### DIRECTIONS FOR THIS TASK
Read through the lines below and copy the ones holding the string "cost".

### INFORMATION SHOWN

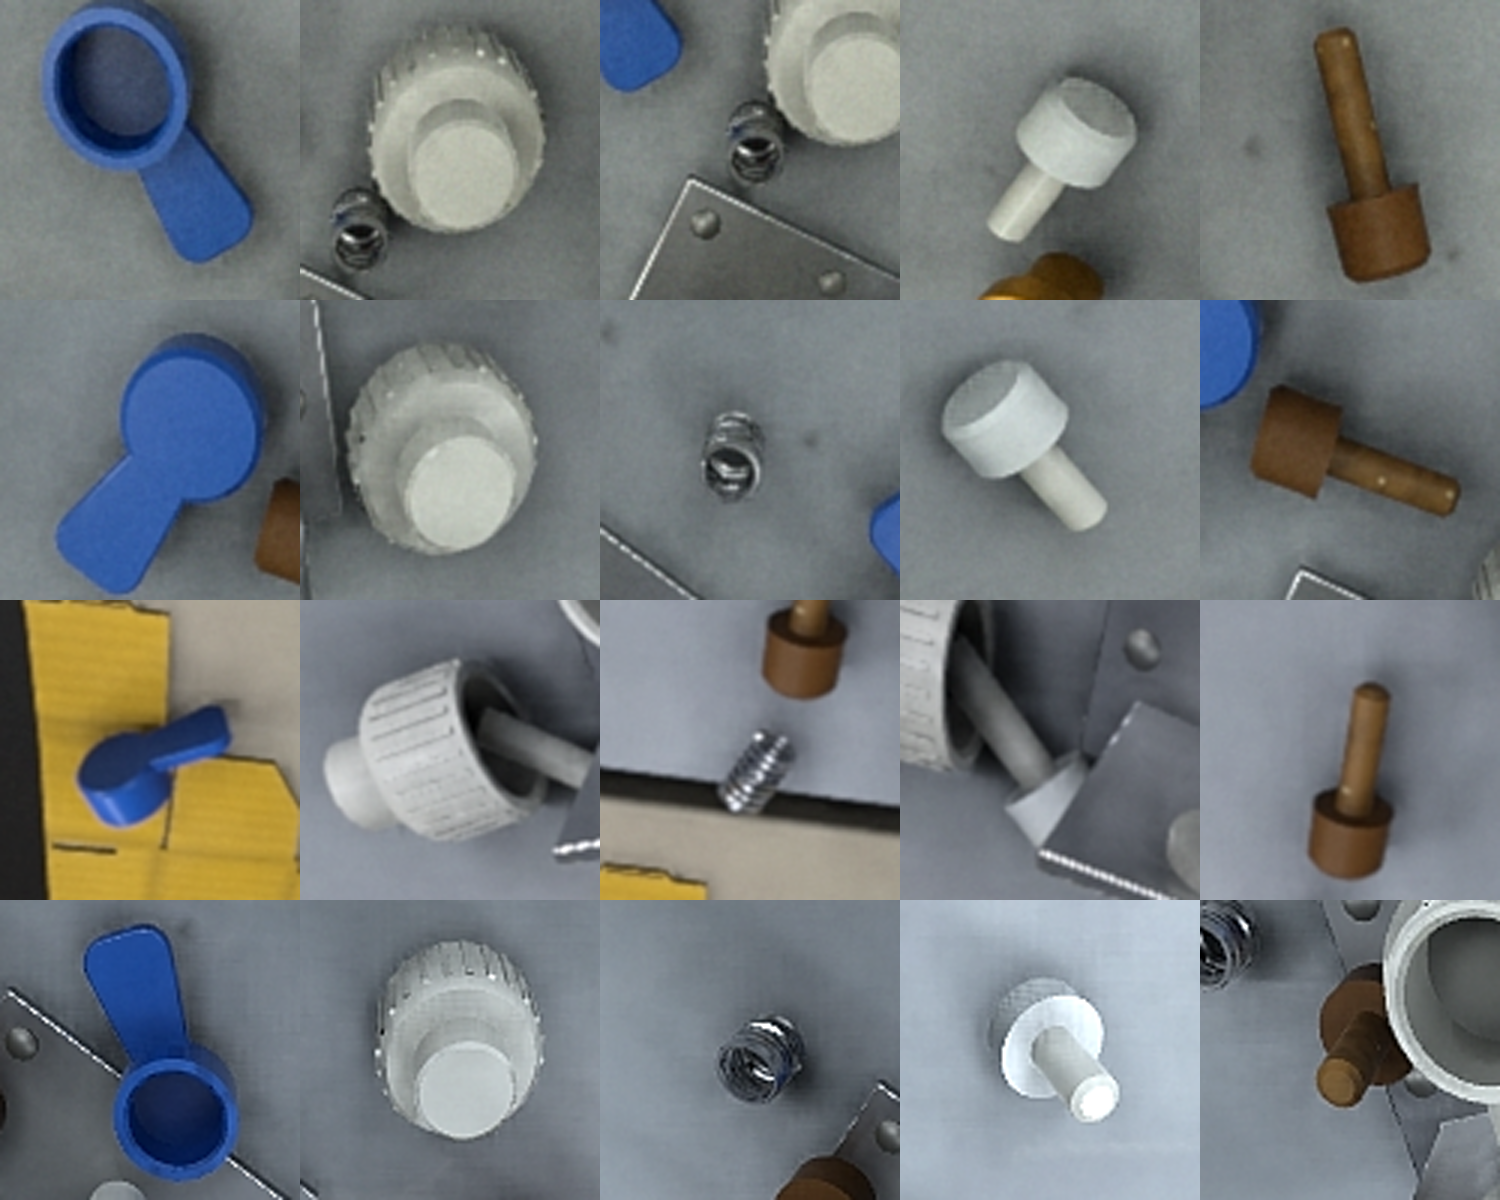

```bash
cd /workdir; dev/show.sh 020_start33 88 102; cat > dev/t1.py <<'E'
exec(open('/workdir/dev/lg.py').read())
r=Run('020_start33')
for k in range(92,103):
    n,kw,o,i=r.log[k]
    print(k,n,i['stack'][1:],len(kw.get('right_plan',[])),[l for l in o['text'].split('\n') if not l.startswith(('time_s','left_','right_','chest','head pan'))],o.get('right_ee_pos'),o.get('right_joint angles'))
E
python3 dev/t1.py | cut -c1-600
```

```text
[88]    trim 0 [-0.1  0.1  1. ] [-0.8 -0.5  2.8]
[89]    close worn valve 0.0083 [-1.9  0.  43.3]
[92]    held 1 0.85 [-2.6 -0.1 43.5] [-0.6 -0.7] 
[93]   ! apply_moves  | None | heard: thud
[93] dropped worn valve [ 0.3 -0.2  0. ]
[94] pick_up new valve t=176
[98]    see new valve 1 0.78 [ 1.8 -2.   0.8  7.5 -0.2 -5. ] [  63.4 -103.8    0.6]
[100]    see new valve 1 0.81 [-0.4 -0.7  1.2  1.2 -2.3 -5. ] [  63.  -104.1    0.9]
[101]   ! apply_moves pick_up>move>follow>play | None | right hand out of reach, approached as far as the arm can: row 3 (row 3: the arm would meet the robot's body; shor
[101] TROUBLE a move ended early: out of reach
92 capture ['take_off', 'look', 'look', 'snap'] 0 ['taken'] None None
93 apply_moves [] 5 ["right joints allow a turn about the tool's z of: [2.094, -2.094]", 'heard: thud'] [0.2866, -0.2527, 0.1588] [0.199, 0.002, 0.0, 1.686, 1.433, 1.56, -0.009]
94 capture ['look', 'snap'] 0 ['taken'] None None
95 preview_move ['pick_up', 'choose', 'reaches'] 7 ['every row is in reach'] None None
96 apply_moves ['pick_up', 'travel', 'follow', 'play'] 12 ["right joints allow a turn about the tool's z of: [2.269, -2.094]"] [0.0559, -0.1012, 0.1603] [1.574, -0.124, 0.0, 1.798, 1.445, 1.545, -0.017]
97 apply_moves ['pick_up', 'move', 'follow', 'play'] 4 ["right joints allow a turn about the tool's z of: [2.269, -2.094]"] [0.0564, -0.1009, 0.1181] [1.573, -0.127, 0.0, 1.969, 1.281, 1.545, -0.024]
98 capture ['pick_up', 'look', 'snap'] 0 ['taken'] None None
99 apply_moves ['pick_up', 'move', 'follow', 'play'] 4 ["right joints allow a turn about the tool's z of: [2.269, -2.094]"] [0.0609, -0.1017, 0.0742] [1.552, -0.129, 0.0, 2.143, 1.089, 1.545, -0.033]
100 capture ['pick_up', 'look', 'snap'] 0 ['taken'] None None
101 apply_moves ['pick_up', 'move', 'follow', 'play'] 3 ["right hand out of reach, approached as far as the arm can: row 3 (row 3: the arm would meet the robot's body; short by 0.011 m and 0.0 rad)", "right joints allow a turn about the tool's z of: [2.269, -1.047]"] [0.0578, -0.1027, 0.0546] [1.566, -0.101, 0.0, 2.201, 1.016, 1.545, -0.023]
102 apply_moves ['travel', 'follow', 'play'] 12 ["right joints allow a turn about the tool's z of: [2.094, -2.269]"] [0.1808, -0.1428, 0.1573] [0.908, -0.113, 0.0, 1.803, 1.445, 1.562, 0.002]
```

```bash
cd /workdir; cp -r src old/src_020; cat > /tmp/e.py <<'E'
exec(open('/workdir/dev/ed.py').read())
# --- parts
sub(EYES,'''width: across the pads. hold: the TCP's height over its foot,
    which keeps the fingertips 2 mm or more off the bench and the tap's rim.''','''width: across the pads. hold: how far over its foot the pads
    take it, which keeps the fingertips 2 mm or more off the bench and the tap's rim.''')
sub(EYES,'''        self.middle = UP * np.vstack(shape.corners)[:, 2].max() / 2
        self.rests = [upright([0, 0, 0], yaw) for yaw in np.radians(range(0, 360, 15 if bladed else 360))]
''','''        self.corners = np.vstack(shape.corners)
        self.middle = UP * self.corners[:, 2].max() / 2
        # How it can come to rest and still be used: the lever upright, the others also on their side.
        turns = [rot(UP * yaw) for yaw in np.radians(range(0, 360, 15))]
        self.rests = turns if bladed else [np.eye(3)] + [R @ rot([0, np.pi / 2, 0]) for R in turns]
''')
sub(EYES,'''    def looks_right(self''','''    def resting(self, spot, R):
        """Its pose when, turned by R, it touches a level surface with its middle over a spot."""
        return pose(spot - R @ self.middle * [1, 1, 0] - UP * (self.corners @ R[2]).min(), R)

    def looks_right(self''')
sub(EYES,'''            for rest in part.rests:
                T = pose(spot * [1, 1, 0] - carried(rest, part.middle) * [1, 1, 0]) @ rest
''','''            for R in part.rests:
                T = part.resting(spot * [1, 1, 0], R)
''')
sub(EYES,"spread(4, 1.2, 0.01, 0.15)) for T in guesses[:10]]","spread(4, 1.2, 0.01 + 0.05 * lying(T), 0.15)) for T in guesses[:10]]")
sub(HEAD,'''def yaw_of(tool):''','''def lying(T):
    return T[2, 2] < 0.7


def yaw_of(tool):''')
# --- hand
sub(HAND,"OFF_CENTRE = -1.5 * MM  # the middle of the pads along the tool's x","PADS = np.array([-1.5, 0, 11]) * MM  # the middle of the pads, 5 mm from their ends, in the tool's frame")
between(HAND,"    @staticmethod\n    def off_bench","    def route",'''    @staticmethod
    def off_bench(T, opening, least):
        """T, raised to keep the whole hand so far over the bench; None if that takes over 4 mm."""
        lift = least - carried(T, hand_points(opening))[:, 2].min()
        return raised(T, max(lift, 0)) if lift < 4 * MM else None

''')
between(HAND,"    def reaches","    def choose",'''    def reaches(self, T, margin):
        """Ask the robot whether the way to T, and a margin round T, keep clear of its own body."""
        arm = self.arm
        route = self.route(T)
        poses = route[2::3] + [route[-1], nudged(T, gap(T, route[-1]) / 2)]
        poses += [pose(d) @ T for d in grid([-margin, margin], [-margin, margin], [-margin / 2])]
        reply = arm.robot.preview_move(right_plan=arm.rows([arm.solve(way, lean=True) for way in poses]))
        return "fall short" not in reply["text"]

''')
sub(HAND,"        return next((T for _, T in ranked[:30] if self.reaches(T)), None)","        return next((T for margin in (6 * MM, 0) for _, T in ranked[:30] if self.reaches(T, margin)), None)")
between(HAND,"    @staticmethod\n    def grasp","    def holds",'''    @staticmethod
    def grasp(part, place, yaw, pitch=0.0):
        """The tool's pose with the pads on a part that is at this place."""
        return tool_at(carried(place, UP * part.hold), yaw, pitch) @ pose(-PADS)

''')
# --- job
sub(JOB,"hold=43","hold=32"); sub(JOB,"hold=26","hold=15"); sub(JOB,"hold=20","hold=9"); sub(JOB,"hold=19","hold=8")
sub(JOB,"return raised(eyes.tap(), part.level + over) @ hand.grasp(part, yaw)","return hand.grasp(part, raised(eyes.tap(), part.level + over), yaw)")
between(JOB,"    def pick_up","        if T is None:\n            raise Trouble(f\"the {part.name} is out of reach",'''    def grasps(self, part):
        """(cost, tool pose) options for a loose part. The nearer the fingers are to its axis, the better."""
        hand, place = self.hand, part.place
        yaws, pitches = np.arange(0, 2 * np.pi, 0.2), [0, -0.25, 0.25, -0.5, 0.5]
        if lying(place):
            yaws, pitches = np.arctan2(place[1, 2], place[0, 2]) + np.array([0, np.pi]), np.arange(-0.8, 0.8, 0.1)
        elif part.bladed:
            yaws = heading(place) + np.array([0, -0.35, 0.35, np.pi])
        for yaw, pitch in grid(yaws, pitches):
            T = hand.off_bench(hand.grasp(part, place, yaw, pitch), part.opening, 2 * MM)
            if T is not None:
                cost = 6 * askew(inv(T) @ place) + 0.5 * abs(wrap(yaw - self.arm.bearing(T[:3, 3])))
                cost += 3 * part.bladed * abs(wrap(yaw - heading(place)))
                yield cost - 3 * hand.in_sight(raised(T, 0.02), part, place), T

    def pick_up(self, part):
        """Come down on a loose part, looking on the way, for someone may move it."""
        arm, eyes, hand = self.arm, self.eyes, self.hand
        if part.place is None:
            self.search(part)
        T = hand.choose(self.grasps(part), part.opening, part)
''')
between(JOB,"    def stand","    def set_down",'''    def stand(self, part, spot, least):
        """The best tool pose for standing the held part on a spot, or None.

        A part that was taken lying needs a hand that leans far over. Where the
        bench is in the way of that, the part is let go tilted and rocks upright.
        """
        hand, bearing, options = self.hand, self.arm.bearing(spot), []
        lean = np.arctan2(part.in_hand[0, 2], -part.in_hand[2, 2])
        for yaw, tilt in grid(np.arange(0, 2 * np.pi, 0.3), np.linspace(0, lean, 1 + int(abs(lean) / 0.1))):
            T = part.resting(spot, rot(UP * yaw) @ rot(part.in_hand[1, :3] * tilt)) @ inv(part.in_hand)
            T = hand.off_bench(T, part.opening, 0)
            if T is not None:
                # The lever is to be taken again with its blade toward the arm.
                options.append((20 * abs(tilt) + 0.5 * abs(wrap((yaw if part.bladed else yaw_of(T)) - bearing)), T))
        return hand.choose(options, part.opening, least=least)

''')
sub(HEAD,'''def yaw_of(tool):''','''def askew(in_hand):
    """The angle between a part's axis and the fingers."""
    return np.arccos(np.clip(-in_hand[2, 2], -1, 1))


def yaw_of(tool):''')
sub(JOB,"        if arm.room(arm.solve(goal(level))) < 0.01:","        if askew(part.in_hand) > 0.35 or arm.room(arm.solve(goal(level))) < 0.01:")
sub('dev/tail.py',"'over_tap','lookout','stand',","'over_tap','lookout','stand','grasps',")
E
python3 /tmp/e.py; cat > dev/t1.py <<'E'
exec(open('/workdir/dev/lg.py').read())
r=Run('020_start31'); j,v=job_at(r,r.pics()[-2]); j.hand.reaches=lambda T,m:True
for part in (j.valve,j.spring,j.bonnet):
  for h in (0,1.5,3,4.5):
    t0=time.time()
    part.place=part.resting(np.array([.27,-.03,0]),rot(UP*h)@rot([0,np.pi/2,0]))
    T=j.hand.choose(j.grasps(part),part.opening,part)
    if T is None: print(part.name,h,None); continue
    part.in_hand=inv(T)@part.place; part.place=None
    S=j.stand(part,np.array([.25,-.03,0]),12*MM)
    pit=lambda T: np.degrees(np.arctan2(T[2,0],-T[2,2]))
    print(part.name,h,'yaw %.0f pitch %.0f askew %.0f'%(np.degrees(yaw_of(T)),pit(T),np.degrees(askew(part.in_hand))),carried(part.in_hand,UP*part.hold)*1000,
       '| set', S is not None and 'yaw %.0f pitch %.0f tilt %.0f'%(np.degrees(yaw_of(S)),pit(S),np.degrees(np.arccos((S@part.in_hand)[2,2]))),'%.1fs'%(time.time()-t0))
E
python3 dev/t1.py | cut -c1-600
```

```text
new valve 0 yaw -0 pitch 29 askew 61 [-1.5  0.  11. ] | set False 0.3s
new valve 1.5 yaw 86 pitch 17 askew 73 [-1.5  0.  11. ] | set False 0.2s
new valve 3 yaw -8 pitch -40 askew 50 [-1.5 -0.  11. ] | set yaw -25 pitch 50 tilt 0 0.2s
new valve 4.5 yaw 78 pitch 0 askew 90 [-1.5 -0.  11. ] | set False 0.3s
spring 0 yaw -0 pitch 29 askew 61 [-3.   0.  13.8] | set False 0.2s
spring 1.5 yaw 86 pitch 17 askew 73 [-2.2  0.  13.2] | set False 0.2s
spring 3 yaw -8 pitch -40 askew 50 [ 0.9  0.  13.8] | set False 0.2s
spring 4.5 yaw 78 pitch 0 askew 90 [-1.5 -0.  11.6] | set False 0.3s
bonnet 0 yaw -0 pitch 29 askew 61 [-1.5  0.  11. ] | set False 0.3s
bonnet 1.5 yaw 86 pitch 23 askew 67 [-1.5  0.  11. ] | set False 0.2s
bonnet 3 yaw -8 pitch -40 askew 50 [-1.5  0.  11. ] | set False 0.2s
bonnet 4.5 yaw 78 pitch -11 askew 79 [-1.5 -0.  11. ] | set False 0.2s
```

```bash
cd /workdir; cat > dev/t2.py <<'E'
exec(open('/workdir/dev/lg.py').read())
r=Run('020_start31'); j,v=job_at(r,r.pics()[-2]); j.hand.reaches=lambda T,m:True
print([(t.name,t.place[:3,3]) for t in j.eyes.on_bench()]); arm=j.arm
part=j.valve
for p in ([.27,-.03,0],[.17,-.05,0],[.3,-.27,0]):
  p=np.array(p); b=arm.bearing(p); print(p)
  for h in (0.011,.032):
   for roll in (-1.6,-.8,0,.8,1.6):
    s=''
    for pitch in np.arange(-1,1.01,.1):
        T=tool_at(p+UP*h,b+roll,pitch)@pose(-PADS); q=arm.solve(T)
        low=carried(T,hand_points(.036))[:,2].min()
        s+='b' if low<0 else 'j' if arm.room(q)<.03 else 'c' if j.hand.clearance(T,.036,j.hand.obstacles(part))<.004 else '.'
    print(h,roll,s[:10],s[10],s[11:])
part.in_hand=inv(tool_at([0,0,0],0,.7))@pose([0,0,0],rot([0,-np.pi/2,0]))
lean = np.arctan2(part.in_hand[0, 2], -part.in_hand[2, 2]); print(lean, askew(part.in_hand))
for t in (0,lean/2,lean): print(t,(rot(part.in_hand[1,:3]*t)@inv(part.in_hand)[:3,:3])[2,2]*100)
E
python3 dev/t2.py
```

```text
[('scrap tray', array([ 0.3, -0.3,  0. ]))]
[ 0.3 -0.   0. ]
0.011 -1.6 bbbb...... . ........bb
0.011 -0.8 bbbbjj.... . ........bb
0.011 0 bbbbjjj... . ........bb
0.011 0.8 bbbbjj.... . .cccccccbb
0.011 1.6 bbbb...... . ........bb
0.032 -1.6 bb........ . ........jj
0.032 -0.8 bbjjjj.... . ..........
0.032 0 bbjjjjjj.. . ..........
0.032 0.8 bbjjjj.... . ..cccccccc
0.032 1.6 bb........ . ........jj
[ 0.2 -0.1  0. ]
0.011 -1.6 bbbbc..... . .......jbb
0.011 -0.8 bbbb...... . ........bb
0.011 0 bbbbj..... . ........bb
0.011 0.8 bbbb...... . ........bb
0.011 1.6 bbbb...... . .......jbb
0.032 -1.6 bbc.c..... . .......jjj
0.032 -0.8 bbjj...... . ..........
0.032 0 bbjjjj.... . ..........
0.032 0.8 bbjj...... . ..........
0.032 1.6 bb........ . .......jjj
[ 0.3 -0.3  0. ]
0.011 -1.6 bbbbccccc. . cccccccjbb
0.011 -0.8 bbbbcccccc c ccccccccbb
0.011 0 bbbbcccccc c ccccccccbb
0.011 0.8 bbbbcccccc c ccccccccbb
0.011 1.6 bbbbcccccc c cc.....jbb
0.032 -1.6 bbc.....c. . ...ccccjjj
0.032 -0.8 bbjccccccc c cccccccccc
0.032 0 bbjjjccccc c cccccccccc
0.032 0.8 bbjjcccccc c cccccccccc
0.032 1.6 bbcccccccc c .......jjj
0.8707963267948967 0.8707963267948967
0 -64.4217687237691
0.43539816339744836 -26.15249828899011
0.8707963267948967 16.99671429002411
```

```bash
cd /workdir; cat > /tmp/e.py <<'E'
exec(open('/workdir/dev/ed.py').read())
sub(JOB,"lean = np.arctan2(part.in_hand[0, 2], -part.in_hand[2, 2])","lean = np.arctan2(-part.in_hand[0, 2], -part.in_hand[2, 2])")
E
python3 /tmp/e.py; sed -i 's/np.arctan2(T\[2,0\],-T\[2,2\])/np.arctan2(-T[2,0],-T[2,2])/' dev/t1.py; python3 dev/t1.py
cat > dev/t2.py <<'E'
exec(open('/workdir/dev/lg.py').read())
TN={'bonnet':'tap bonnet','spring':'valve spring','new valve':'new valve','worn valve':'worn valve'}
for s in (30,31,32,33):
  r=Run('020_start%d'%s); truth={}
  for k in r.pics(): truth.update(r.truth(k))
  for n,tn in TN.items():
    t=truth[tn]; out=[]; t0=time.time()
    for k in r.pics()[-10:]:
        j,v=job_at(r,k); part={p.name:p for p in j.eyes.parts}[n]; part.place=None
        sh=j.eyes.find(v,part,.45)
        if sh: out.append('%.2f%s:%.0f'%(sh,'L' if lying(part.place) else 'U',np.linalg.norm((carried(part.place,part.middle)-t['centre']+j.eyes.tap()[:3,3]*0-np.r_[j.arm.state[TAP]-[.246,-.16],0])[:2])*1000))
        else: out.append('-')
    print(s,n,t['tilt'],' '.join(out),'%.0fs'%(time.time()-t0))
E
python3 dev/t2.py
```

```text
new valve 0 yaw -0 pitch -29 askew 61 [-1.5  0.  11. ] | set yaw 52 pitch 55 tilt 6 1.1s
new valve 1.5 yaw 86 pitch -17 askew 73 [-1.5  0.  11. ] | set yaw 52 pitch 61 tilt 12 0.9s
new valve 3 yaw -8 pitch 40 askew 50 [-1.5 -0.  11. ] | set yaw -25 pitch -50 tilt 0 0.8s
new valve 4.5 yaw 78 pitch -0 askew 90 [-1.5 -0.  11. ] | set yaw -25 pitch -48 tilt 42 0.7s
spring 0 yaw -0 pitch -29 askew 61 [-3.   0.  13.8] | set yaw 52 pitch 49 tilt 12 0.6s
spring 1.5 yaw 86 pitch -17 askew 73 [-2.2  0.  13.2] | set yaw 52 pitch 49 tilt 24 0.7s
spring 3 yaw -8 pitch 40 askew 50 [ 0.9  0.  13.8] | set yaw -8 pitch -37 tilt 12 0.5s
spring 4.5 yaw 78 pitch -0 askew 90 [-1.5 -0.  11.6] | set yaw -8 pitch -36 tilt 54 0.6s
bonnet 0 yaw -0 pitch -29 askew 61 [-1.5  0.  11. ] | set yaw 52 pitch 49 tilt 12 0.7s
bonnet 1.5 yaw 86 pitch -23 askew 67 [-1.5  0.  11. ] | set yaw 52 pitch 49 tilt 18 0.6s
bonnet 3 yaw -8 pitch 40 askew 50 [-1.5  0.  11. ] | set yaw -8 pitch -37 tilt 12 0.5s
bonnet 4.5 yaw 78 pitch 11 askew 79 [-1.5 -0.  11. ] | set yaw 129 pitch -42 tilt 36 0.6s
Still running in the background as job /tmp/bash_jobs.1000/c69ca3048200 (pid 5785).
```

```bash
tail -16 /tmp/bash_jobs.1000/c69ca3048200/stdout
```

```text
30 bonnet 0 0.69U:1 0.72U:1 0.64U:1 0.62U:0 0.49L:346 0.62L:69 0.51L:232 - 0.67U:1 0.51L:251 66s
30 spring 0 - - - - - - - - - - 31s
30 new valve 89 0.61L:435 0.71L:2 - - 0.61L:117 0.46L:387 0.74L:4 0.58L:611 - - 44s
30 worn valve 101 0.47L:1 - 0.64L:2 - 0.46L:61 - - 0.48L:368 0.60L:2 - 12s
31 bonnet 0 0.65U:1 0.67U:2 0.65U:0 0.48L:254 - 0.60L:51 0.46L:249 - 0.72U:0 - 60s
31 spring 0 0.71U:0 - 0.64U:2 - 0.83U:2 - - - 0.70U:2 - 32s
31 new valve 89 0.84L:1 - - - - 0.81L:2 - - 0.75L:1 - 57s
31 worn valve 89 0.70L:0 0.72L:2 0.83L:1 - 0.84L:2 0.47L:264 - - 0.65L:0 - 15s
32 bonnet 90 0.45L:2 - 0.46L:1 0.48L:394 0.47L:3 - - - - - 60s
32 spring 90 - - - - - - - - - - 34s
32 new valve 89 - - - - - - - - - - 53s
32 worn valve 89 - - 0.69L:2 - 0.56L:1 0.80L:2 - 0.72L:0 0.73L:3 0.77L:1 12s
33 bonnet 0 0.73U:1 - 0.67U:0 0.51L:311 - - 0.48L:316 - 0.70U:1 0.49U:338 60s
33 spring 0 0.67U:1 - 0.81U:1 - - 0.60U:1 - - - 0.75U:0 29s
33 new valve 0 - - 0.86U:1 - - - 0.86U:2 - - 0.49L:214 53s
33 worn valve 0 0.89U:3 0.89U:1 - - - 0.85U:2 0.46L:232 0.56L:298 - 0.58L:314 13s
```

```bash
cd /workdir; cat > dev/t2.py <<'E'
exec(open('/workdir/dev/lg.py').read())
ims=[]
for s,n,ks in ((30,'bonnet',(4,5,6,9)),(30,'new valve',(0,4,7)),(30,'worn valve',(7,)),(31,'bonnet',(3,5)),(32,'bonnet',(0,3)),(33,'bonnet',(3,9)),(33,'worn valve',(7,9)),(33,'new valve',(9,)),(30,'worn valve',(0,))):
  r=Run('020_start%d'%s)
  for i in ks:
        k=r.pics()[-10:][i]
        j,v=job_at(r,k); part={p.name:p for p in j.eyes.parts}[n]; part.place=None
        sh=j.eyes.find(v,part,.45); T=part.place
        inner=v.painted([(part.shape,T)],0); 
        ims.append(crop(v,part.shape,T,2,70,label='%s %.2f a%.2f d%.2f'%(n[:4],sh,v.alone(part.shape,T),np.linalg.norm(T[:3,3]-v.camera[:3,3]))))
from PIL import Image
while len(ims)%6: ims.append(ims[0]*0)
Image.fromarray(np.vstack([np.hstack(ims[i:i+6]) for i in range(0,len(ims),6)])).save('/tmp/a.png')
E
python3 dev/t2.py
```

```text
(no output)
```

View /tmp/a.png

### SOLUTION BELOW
        """(cost, tool pose) options for a loose part. The nearer the fingers are to its axis, the better."""
                cost = 6 * askew(inv(T) @ place) + 0.5 * abs(wrap(yaw - self.arm.bearing(T[:3, 3])))
                cost += 3 * part.bladed * abs(wrap(yaw - heading(place)))
                yield cost - 3 * hand.in_sight(raised(T, 0.02), part, place), T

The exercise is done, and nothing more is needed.